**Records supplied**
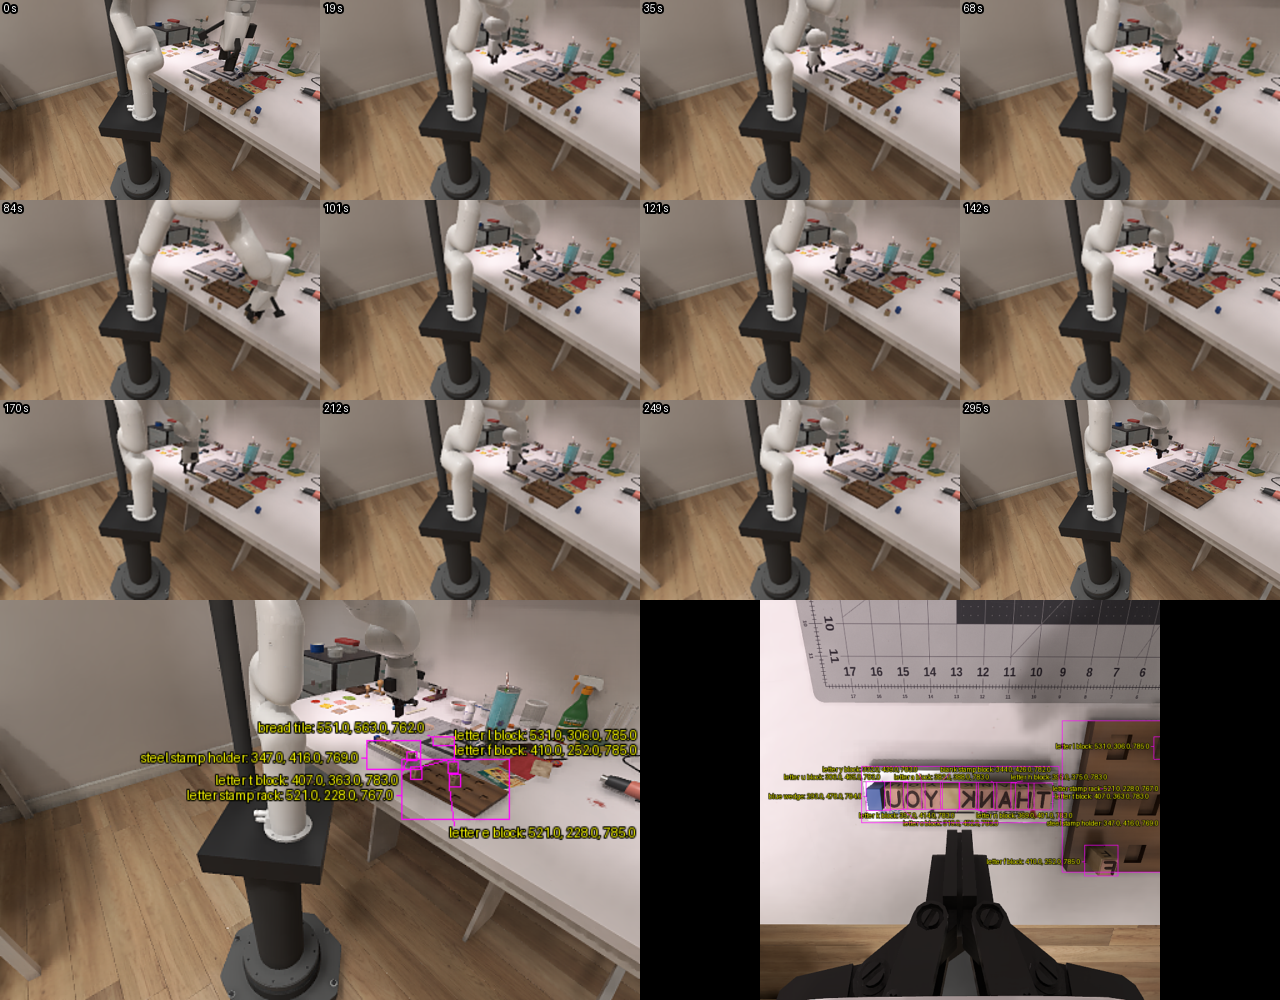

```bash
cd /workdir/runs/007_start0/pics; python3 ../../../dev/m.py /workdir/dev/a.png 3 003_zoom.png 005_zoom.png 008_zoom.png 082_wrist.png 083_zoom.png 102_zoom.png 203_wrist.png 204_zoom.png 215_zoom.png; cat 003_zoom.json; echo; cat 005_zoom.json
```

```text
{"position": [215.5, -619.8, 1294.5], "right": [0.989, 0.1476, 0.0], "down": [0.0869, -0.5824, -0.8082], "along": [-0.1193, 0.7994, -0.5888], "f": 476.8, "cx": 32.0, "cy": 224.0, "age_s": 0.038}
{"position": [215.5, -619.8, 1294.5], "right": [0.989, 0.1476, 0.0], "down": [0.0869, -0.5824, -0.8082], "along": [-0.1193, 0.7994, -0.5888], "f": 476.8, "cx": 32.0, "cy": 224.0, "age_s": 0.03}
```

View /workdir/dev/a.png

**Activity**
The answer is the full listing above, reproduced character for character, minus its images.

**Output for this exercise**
```bash
cd /workdir/runs/007_start0/pics; python3 ../../../dev/m.py /workdir/dev/a.png 3 003_zoom.png 005_zoom.png 008_zoom.png 082_wrist.png 083_zoom.png 102_zoom.png 203_wrist.png 204_zoom.png 215_zoom.png; cat 003_zoom.json; echo; cat 005_zoom.json
```

```text
{"position": [215.5, -619.8, 1294.5], "right": [0.989, 0.1476, 0.0], "down": [0.0869, -0.5824, -0.8082], "along": [-0.1193, 0.7994, -0.5888], "f": 476.8, "cx": 32.0, "cy": 224.0, "age_s": 0.038}
{"position": [215.5, -619.8, 1294.5], "right": [0.989, 0.1476, 0.0], "down": [0.0869, -0.5824, -0.8082], "along": [-0.1193, 0.7994, -0.5888], "f": 476.8, "cx": 32.0, "cy": 224.0, "age_s": 0.03}
```

View /workdir/dev/a.png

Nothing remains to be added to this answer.